I apologise for the lack of soundtrack while reading my blog. A bit of Pampa Trash would have been nice. And the visuals, pathetic, no photos, not even a cute cat! If you didn’t understand it because it wasn’t divided into a list of the “5 Unmissable Things in BA”, mea culpa. I’m not very modern. But if you want to appreciate the exhaustive and exhausting cultural and social life of BA, come and stay with us. It’s an old fashioned city with old fashioned values, even applied to the modern. Last week’s Cigar, Chocolate and Wine tasting did work. 

Not all multimedia is bad.

What I love about BA 3: They don’t talk about cars.

I don’t like to think about the hours of my life that have been wasted listening to conversations about cars. I say listening because I know so little about the subject that I was never able to make an intelligent contribution. Neither did my attempts at humorous interventions elicit warm chortles. “How’s your Bentley Chicken Massala going?” is unlikely to inspire lasting friendship with the guy who has just mortgaged his mother to buy said Turbo Mulsanne. But it was my only car joke and it’s owner was a prick who used to ensure that everyone knew he drove a Bentley by parking it in the pub car park in a way guaranteed to block several other guests, so that the barman would be obliged to ask who owned the Bentley and its clearly under-endowed owner could proudly move it. Repeatedly. And given how irritated its owner became after my repeated mispronunciation added to the fact that he was continually talking about said appendage replacement, I felt I had to ask. Repeatedly.

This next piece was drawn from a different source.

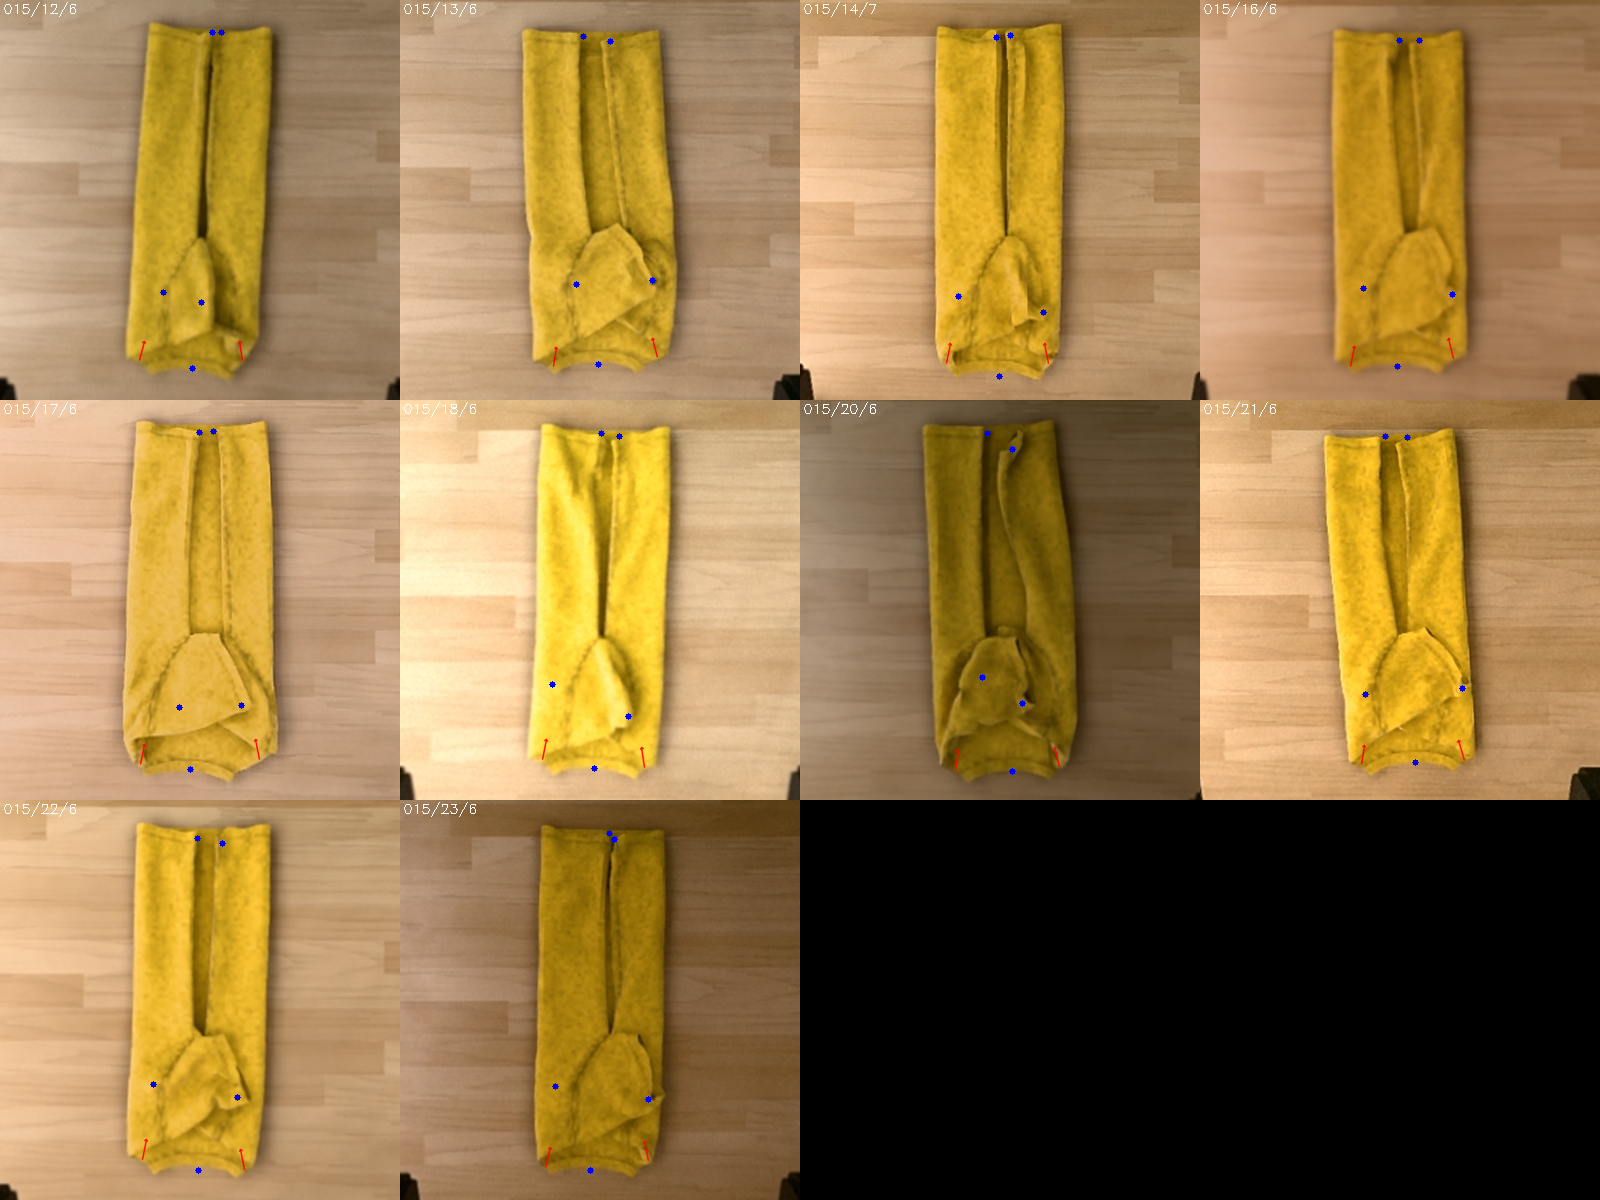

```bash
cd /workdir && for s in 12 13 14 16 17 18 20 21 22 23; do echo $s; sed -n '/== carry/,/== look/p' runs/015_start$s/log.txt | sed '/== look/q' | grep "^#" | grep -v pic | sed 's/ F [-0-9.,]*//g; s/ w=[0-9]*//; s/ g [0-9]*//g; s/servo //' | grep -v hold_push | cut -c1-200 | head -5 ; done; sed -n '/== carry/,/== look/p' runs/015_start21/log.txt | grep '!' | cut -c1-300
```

I could perhaps understand the obsession to talk cars in somewhere like Germany where you can still drive at a thoroughly scary speed. However the photo album from my last trip to England is entirely peopled by pictures of me jockeying some little ford with a minuscule engine, kindly provided by the speed cameras belonging to those nice chaps at the metropolitan police. If after two weeks in a Ka I can’t afford to return to my country (my mother obligingly wrote back to them to explain she had no idea where I lived), how can a Ferrari owner ever afford to leave his garage?

Of course in Argentina you can still drive at a scary speed and in a terrifying manner, with virtual impunity. It would be actually be fun to have a fast car here. I cleverly consulted my taxi driver of 18 years, the omniscient Juan, before making my automotive purchase thinking I would get the ins and outs of what made a vehicle mechanically suited to the mean streets of Buenos Aires (think break pedal connected to horn, accelerator peddle connected to horn, roll bars, bull bars, papier mache break pads that need to be preserved by not using them, security devices for electrocuting street corner window-washers etc.).

“Don’t get anything that makes you stand out. It might make you a target for robbers or even express kidnapping” There went the first rank of luxury autos. “Don’t buy anything not made in Mercosaur, you won’t get the parts due to the import restrictions.” There went the possibility of a hot hatch and narrowed the field to about 4 brands.

“So what do I buy?”

“A Ford Ecosport.”

“Why?”

“Because it is about the most common vehicle on the road, so the odds are that if someone wants to steal one it won’t be yours. And don’t wash it, even car thieves prefer a shiny, fragrant car.”

So there we have the reason why I have never wasted a moment here listening to a conversation about cars. While in all other things the Argentines veer towards stubborn individualism, with car purchases that wily element known as la viveza criolla takes over. They look at their neighbours cars and deliberately buy the same, calculating that they have just cleverly reduced the risk of having theirs nicked. And of course as they all drive the same car and none of them has any outstanding feature other than that of being unremarkable, job done, there is nothing to talk about.  Car communism perhaps but I like it.